The documentary becomes more about Mariska in the second half, although the director never gets in the way of rediscovering and rehabilitating her mother’s reputation. Among the startling revelations in the second half is that Mickey Hargitay was not really her father. Mariska learns at 25, after a happy childhood being raised by Mickey and his third wife, that she was the result of an affair between her mother and a Vegas crooner named Nelson Sardelli.
This did not provoke sympathy toward her mother and also cast doubts upon the trust she had enjoyed with the man who had raised her. Whe she was 30, Hargitay travelled to Vegas and, after a show, confronted her biological father. Miraculously, that went really well with talks lasting through the night. Feelings of abandonment were addressed. Hargitay was not looking for a father figure; she already had one in Mickey, and they remained close right up to his death in 2007.

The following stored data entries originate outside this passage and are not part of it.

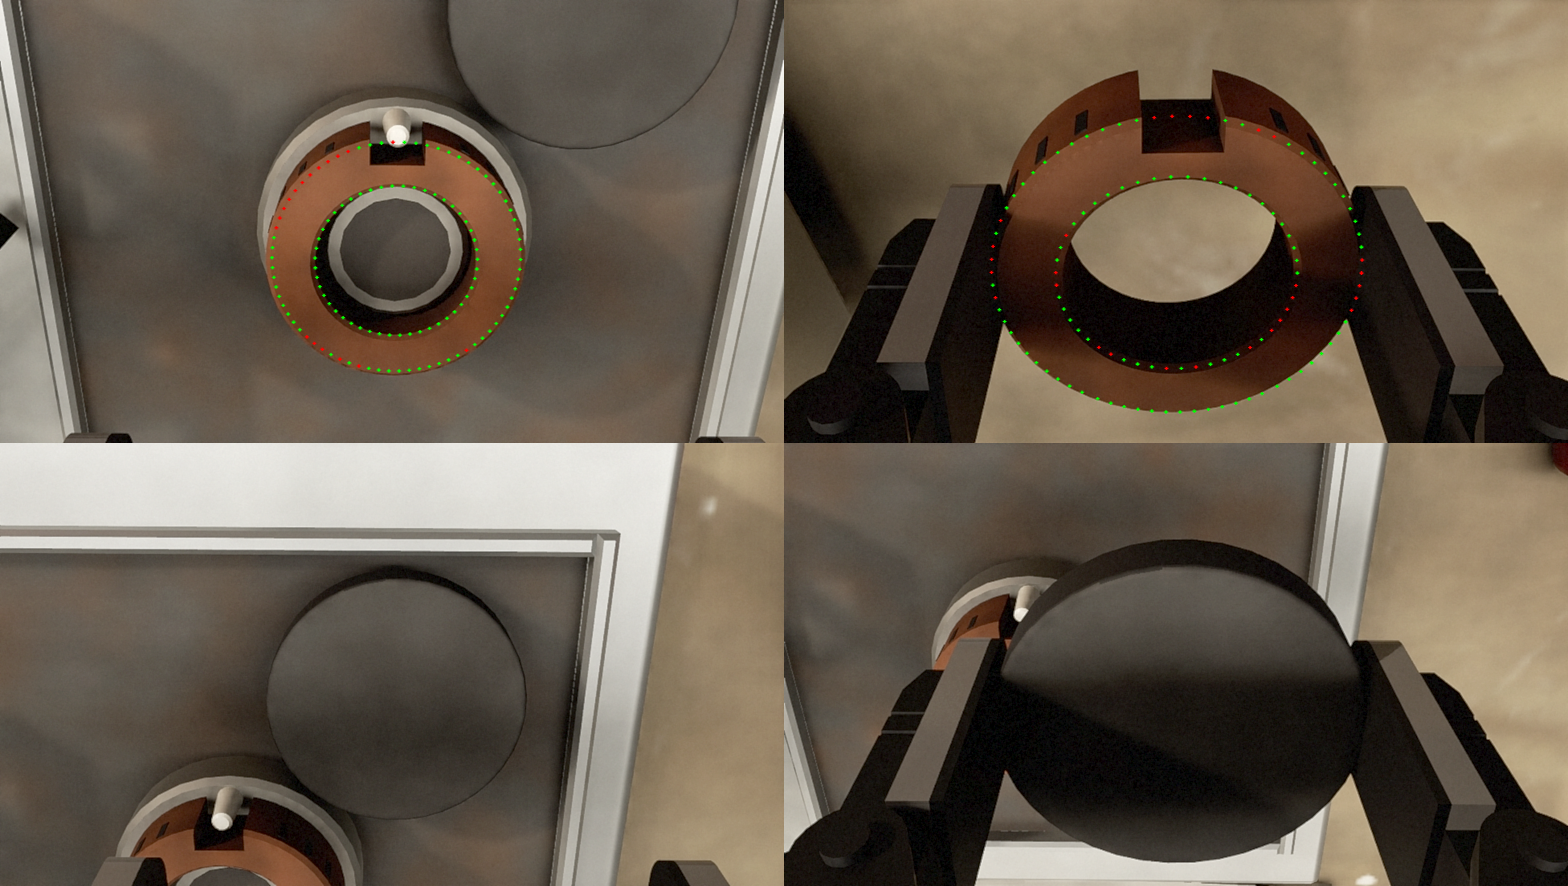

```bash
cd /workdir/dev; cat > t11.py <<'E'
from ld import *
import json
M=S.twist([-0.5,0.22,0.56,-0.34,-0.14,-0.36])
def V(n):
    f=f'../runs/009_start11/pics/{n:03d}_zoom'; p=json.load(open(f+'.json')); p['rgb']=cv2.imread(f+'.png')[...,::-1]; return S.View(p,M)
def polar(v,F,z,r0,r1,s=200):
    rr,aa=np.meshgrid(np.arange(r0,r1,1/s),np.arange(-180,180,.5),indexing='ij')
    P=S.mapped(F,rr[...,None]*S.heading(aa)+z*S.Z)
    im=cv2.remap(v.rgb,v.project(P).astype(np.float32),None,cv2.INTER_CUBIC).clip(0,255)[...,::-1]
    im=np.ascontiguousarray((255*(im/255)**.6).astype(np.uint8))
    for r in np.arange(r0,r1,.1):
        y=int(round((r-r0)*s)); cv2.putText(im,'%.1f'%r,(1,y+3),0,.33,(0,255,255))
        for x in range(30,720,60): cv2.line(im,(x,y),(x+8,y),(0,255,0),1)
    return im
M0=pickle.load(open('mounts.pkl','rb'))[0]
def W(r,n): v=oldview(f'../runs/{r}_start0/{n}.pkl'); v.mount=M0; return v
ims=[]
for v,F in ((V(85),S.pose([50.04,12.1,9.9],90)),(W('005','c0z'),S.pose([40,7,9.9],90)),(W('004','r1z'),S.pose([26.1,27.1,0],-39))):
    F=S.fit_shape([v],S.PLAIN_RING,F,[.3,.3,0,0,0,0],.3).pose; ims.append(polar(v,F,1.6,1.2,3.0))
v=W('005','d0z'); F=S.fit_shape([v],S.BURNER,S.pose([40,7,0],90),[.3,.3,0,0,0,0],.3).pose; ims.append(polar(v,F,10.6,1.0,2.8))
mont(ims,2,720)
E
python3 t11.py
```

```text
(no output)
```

Sardelli was the first one interviewed by Hargitay for the documentary, a process that went so well and without judgement that it set the tone for subsequent interviews. He talks not of a tawdry affair but a true love match. Hargitay was thrilled to learn that she had a whole family of half brothers and sisters, most of whom are also featured in the film and are just as cool as their dad.
The eventual take away is that the little girl who survived a horrible car accident and lost her mother at three discovers in her sixties that, despite some crazy twists and turns, she was always loved. My Mom Jayne turns a notorious tabloid queen and a victim of a violent death into an accomplished working woman and mother to be admired for more than her measurements. Thanks to a daughter who took the long view, what Groucho tried to explain in 1961 is made clear in 2025. The secret word is “feel-good.”
My Mom Jayne can be streamed now on demand on HBO Max and on Crave.